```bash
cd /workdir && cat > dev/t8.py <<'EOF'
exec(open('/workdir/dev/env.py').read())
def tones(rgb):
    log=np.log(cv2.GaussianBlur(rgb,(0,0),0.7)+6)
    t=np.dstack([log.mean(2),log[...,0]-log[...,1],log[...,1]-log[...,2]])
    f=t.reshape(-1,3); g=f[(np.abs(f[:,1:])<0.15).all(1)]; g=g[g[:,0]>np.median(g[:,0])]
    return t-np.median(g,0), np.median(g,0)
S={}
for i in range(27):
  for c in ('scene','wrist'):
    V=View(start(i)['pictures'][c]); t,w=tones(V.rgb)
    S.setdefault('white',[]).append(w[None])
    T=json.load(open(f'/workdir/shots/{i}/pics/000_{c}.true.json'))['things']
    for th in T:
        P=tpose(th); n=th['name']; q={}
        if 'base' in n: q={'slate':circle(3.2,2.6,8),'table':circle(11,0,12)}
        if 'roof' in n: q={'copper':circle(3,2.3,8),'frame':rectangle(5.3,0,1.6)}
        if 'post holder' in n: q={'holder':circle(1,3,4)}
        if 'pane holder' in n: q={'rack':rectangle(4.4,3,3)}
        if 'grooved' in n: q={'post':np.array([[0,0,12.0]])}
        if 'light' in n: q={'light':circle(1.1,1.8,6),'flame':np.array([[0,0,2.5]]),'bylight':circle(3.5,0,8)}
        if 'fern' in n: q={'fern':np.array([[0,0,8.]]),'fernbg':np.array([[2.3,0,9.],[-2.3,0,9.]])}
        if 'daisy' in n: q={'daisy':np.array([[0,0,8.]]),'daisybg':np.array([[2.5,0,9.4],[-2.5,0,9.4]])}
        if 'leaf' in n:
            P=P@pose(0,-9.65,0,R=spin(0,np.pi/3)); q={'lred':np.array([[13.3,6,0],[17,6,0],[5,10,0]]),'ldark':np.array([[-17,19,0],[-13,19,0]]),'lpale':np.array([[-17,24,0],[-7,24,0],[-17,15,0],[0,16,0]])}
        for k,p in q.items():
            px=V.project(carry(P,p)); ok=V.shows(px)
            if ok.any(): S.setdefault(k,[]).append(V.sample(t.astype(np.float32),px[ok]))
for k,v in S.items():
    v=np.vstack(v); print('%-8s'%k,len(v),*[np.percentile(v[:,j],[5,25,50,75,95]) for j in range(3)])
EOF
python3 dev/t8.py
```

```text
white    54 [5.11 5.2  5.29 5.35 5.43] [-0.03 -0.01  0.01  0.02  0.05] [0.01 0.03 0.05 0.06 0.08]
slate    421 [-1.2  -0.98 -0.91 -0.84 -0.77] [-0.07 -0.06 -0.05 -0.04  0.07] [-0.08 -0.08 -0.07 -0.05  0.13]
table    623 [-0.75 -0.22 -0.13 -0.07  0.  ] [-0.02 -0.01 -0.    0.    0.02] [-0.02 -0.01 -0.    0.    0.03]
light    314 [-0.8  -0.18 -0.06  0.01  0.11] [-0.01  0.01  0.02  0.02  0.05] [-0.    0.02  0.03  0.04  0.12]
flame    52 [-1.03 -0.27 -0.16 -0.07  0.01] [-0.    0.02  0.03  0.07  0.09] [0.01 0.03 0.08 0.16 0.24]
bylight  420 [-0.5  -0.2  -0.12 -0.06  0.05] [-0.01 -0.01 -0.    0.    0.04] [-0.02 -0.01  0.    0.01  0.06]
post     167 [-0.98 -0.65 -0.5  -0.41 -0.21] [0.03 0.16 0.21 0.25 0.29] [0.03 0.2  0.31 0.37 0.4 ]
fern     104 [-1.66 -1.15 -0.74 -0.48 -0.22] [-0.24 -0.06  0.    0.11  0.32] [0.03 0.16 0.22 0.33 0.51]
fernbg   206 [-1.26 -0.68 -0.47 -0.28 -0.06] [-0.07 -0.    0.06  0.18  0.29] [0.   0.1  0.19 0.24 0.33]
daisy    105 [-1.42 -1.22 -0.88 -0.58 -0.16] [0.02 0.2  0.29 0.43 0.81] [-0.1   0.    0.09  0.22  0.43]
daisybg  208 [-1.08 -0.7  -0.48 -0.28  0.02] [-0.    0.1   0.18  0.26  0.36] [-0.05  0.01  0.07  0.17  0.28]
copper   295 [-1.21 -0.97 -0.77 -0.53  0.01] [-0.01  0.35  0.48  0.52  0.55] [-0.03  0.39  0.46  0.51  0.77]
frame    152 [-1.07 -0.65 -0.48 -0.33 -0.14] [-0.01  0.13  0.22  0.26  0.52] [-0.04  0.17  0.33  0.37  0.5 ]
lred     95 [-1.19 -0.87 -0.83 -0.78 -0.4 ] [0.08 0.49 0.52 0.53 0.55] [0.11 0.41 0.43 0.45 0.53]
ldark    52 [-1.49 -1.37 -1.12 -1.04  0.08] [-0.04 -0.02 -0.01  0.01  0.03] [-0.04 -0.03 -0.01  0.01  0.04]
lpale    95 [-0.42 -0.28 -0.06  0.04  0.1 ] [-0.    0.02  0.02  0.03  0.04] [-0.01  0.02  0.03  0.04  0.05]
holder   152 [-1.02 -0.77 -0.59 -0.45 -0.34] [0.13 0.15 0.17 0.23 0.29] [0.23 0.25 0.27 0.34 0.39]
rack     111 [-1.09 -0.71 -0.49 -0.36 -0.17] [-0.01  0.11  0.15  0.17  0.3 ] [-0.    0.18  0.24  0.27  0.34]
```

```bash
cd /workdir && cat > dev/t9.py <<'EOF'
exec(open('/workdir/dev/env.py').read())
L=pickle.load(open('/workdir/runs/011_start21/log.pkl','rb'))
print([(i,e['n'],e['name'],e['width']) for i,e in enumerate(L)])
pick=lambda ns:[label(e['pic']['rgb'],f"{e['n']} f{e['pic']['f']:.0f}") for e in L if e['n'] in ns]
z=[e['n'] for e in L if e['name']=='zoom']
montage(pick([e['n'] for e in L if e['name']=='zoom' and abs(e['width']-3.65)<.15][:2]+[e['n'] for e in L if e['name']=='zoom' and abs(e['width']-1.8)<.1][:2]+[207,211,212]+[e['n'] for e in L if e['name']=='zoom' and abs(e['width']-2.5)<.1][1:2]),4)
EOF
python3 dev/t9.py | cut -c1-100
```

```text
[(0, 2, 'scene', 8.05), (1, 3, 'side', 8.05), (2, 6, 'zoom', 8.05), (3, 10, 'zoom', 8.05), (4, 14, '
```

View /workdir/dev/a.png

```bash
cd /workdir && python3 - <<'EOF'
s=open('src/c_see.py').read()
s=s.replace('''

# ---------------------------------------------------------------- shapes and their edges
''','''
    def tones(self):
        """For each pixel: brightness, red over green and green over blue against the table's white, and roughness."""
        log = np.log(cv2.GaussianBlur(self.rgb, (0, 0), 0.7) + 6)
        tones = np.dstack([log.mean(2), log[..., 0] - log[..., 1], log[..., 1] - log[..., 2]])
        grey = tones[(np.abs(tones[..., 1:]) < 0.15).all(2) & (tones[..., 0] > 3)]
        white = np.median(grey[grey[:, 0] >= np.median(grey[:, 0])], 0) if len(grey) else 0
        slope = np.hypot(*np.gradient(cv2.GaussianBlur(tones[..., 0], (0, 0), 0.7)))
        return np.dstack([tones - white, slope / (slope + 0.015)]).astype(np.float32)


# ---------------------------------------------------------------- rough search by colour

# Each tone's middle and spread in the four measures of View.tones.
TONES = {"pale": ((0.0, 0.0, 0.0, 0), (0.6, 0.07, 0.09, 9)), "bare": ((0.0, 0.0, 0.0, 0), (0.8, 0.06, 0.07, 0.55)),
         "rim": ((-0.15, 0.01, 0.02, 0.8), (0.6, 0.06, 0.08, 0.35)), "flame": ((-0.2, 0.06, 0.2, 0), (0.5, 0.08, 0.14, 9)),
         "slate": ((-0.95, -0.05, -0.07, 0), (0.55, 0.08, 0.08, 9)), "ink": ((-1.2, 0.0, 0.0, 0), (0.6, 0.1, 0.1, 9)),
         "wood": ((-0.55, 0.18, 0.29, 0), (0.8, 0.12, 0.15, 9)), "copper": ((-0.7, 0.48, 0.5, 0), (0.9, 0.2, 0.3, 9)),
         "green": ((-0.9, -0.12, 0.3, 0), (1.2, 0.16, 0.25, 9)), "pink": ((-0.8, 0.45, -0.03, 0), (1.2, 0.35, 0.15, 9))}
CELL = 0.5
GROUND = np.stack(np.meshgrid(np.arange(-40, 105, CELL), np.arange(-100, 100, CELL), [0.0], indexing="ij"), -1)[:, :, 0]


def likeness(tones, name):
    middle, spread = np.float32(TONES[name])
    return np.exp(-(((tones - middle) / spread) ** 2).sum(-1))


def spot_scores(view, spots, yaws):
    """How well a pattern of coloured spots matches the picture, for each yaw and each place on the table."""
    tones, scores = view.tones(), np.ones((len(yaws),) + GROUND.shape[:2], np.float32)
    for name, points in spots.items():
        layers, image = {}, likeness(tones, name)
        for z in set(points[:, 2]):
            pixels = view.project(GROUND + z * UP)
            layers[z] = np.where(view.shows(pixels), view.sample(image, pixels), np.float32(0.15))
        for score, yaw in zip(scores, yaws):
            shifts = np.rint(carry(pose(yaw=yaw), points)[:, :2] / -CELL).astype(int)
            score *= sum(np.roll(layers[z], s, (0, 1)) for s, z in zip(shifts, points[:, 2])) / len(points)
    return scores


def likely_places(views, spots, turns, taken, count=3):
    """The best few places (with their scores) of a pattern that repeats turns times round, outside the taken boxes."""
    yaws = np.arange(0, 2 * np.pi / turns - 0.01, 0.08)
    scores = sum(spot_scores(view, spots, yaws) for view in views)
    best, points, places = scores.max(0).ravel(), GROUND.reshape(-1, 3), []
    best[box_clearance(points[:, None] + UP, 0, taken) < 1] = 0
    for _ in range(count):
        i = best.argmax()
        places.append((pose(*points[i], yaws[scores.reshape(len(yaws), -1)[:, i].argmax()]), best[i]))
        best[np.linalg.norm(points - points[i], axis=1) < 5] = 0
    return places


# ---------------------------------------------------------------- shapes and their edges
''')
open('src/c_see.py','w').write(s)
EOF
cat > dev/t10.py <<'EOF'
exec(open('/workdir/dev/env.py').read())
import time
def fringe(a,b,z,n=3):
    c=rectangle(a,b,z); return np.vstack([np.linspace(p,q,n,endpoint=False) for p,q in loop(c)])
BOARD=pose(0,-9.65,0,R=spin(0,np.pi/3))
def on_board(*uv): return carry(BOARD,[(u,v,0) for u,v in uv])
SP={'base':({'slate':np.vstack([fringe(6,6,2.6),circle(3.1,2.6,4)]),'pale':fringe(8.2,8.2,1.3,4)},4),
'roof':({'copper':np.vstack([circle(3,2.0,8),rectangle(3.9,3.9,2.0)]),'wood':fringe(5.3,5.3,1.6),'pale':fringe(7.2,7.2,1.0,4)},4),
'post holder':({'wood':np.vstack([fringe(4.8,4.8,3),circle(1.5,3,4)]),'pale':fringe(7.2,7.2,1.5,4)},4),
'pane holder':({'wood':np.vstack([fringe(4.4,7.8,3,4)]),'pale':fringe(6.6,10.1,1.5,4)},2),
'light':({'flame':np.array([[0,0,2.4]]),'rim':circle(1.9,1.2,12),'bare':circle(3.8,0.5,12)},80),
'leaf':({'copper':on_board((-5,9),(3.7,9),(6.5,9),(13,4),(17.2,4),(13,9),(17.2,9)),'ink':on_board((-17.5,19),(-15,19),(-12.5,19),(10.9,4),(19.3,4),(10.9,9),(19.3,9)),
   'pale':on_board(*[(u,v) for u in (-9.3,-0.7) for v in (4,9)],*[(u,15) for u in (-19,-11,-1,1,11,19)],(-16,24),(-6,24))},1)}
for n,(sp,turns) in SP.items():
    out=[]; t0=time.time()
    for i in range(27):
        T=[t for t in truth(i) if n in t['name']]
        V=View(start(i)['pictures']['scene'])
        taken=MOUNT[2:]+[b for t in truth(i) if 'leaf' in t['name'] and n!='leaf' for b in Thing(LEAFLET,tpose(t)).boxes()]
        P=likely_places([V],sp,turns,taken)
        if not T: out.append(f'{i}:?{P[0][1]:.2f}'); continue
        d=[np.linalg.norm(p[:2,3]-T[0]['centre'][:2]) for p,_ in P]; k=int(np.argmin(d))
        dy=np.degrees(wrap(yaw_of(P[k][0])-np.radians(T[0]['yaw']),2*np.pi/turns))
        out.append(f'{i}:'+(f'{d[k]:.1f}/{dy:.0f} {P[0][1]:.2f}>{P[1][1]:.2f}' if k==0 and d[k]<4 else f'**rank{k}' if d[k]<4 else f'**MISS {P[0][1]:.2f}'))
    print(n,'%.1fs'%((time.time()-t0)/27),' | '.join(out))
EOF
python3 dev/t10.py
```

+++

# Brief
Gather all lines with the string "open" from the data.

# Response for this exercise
exec(open('/workdir/dev/env.py').read())
    T=json.load(open(f'/workdir/shots/{i}/pics/000_{c}.true.json'))['things']
exec(open('/workdir/dev/env.py').read())
L=pickle.load(open('/workdir/runs/011_start21/log.pkl','rb'))
s=open('src/c_see.py').read()
open('src/c_see.py','w').write(s)
exec(open('/workdir/dev/env.py').read())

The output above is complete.